Jerusalem as seen from the Mount of Olives with a Jewish cemetery at the foreground facing its eastern wall where the Messiah is believed would pass through when he comes. It is the very route Jesus had taken more than 2000 years ago on Palm Sunday before his Passion, Death and Resurrection. Photo by author, 04 May 2019.

When Ordinary Time started in January and was briefly paused until three weeks ago by Lent and Easter Seasons, we have already embarked in the journey of Jesus beginning around the shores of Galilee.

As we resume the Ordinary Time with Jerusalem as destination, Jesus continues to invite us to come and follow him. His call is very simple. Follow me. And, it is sometimes funny that the first time we accepted his invitation, we just followed him without even saying yes. Oh, how free and faithful we were!

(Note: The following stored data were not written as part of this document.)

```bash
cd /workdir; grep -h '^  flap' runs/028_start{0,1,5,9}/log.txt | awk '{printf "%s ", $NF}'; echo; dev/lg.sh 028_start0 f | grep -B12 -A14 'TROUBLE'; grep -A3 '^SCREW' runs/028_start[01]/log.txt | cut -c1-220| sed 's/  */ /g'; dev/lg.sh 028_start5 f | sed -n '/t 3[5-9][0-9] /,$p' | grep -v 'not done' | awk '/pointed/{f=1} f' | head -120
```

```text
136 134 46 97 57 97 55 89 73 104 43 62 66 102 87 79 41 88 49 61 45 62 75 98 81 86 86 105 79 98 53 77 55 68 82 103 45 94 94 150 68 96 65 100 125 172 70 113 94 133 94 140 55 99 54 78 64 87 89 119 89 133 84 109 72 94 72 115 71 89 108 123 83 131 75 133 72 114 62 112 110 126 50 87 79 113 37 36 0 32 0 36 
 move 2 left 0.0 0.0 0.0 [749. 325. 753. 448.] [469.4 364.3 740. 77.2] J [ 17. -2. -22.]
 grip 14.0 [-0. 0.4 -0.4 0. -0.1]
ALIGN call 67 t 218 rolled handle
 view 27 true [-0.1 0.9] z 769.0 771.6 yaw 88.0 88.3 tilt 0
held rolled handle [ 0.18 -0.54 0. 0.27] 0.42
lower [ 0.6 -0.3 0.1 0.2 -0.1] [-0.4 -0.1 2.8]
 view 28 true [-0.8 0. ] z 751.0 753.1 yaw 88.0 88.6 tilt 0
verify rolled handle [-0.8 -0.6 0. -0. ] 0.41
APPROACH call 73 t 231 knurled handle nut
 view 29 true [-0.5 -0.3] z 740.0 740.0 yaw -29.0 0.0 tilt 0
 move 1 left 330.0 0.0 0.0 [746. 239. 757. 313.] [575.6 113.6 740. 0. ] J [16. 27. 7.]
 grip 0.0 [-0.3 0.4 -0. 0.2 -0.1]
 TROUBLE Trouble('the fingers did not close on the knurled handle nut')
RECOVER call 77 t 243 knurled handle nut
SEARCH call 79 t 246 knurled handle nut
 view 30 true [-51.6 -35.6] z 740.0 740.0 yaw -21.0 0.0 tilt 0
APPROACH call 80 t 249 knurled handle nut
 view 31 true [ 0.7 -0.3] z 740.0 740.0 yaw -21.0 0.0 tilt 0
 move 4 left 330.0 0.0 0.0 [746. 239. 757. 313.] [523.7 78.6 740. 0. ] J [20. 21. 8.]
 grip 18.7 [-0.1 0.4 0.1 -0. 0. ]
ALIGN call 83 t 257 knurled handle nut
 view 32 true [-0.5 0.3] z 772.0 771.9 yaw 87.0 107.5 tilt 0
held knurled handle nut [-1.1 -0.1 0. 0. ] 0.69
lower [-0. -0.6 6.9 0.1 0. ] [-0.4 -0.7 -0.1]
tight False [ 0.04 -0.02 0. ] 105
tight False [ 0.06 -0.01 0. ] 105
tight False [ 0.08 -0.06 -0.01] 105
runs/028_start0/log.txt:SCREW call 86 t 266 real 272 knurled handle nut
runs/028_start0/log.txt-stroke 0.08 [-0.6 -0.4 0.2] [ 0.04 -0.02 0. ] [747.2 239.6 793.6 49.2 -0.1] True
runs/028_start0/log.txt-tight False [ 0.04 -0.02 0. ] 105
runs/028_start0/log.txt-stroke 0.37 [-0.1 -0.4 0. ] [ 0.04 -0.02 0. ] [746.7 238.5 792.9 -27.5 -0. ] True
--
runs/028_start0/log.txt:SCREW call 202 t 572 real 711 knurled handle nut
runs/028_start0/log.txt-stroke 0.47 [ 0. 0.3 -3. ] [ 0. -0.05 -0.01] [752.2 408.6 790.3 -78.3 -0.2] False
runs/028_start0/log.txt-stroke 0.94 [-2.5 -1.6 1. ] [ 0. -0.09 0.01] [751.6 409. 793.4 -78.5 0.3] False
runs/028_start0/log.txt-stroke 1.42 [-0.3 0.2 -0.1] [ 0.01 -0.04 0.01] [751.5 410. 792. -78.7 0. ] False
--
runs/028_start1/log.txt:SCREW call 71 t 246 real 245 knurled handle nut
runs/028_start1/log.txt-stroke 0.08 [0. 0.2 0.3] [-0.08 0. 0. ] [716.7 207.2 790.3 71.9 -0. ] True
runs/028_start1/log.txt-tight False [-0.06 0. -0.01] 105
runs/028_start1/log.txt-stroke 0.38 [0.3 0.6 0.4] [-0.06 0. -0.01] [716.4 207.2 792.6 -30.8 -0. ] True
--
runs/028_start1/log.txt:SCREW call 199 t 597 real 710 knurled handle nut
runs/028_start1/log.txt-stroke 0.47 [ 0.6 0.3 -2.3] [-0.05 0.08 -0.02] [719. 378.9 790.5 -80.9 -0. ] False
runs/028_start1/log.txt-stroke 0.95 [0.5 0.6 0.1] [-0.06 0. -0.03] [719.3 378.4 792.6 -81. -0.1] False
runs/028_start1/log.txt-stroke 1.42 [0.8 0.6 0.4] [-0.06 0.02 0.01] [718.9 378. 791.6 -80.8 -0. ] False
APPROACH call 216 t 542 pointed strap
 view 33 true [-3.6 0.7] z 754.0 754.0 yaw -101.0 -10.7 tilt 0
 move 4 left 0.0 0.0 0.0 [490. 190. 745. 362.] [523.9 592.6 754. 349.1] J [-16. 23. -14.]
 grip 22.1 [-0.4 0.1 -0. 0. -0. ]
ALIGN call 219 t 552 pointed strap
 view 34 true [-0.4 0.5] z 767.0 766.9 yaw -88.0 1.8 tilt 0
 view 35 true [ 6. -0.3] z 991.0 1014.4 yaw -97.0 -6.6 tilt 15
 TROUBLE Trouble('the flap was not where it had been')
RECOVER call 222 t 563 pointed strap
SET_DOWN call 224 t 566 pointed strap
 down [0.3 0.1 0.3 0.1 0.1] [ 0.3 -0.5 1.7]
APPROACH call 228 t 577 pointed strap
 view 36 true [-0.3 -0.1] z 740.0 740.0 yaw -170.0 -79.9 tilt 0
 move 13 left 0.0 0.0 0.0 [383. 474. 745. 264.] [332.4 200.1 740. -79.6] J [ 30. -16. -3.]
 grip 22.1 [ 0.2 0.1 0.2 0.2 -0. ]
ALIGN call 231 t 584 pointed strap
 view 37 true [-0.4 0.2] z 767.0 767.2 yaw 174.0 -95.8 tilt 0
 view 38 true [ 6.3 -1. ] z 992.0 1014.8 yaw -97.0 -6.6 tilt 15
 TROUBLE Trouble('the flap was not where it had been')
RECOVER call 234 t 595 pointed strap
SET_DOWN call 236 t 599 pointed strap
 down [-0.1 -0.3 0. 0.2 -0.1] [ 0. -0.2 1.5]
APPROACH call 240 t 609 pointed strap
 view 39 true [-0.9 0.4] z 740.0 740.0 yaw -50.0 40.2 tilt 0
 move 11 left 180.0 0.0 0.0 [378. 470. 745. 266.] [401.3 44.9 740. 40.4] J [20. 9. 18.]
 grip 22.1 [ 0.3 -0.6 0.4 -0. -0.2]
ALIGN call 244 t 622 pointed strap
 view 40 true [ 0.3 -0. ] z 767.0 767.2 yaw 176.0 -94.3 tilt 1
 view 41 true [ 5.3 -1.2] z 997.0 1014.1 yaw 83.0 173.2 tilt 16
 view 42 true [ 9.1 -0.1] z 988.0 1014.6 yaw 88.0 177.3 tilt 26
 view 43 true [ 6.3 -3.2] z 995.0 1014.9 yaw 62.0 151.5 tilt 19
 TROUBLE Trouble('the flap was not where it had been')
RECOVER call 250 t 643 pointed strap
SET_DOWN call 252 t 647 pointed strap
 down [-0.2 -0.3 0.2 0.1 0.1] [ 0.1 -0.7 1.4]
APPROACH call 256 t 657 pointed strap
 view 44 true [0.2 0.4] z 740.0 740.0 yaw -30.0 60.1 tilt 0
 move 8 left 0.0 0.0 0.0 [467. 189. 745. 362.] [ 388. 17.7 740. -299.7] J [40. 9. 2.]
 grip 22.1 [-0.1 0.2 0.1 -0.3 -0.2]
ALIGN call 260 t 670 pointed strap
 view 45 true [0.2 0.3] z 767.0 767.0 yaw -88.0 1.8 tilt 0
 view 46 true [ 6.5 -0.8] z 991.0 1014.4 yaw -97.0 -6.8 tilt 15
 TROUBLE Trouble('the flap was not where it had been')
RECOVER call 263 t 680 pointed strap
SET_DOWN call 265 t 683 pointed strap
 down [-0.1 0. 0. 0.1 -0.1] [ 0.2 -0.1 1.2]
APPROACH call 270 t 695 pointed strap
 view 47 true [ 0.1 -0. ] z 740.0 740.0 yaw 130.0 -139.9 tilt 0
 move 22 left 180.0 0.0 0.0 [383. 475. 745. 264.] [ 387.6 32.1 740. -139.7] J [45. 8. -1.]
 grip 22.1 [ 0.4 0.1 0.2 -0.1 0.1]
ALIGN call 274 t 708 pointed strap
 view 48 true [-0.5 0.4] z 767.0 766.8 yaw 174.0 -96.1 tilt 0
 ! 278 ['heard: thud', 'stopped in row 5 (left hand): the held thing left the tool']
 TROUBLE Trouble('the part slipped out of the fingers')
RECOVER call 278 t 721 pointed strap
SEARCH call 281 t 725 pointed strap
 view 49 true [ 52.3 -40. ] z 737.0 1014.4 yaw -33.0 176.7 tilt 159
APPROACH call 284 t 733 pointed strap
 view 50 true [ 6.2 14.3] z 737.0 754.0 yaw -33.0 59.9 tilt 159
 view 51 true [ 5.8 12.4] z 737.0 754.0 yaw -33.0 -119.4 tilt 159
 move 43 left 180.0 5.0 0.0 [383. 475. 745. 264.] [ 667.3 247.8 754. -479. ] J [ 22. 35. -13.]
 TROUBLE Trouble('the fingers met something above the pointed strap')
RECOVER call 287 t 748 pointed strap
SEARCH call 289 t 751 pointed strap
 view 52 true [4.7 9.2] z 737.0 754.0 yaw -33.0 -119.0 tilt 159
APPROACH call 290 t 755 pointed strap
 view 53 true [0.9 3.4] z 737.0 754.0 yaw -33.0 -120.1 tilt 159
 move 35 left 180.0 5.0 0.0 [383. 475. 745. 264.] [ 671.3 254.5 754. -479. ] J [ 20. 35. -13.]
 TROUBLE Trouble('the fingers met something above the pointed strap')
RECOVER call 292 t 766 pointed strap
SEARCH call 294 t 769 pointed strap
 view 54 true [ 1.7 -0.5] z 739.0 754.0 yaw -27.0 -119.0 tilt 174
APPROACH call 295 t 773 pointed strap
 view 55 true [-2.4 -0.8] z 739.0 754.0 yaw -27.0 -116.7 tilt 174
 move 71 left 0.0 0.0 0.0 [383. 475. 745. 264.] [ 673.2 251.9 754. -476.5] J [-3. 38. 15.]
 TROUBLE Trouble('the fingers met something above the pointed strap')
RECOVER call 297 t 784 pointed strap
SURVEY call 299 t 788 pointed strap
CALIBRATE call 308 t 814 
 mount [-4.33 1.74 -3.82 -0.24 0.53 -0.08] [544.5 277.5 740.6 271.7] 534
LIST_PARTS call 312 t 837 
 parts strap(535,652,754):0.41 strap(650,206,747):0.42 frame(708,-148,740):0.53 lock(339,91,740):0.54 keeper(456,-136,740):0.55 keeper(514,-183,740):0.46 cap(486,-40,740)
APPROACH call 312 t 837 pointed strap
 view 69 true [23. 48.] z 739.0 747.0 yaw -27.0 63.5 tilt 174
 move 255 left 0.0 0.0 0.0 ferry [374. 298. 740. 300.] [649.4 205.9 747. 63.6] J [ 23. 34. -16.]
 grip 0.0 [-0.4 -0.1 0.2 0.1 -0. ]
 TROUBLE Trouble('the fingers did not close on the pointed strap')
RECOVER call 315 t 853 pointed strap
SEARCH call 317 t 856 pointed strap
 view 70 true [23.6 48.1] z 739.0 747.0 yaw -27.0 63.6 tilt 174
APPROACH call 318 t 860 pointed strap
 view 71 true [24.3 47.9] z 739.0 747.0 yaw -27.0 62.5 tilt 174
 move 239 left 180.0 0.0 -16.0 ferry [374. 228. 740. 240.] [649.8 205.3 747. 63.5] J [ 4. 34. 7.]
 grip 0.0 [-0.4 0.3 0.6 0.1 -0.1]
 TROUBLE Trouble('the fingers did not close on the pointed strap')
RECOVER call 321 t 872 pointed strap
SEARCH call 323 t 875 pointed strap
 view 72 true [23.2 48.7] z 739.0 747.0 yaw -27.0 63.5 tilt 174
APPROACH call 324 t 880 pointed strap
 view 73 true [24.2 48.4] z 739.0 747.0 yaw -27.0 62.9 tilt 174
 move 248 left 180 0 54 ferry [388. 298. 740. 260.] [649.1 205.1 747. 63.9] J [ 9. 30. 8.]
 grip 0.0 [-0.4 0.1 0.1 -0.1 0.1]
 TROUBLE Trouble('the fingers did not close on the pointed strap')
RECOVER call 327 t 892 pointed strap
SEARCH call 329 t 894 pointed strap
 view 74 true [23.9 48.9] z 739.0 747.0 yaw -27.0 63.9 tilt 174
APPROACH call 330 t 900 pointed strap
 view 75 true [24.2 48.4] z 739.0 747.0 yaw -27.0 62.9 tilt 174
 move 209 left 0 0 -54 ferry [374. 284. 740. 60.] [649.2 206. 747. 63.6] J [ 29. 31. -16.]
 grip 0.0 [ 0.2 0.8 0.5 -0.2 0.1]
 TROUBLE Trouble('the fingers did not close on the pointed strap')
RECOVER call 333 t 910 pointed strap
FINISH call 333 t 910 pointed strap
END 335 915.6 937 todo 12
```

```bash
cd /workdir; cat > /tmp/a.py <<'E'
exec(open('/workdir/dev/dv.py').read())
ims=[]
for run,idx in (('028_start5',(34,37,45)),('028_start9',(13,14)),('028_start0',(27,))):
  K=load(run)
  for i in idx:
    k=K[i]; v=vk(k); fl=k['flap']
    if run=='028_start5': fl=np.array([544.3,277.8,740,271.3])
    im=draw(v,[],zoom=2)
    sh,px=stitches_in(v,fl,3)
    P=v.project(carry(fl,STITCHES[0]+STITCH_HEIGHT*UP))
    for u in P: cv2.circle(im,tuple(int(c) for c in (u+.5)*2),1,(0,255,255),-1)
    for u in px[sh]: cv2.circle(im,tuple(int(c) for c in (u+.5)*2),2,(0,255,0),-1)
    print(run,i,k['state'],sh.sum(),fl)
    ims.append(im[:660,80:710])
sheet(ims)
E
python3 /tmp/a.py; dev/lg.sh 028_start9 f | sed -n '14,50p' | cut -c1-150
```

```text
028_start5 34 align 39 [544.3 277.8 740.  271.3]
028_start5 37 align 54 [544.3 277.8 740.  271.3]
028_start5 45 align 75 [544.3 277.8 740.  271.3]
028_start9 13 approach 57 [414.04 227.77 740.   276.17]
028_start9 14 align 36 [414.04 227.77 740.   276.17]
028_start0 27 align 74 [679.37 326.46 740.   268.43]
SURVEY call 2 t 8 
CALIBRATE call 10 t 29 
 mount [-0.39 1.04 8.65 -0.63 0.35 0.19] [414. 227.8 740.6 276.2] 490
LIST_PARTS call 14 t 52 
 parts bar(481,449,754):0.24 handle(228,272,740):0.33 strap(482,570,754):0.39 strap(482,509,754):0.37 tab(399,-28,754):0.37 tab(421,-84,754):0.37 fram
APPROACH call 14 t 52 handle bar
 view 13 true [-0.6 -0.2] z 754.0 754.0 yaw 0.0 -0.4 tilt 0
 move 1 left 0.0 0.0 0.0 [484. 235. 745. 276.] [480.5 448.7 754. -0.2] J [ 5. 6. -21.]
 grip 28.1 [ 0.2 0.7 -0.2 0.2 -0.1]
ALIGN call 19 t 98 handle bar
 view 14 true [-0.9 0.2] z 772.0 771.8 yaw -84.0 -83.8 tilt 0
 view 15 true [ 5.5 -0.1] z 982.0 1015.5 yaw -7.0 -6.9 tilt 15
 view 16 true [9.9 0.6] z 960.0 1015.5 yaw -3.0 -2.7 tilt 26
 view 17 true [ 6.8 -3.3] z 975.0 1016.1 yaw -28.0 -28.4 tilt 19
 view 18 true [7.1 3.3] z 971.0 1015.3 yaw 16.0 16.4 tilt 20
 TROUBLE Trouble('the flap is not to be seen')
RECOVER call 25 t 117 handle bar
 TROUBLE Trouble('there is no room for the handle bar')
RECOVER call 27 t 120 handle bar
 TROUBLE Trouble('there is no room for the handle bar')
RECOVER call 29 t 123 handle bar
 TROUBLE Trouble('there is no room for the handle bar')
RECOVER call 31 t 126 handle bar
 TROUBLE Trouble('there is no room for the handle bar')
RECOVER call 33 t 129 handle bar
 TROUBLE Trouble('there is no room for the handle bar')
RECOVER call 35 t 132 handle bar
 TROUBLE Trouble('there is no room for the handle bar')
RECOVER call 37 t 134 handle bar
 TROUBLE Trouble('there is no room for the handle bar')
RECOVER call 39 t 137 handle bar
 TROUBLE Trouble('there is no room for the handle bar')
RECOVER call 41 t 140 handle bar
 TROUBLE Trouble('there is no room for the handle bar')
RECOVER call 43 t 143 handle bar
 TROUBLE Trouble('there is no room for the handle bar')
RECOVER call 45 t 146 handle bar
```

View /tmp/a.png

But, after many detours and changes of directions along with the many trials and sufferings, we begin to ask questions, seeking clarifications, wondering if we should still continue or just leave and go back to our old ways.

What, who is holding us from being totally free and faithful to Christ?

May the love of Jesus guide us and increase our faith in him so we may also be resolutely determined, free and faithful to continue with him in this journey to fullness of life in him. Amen.

Have a blessed week ahead, everyone!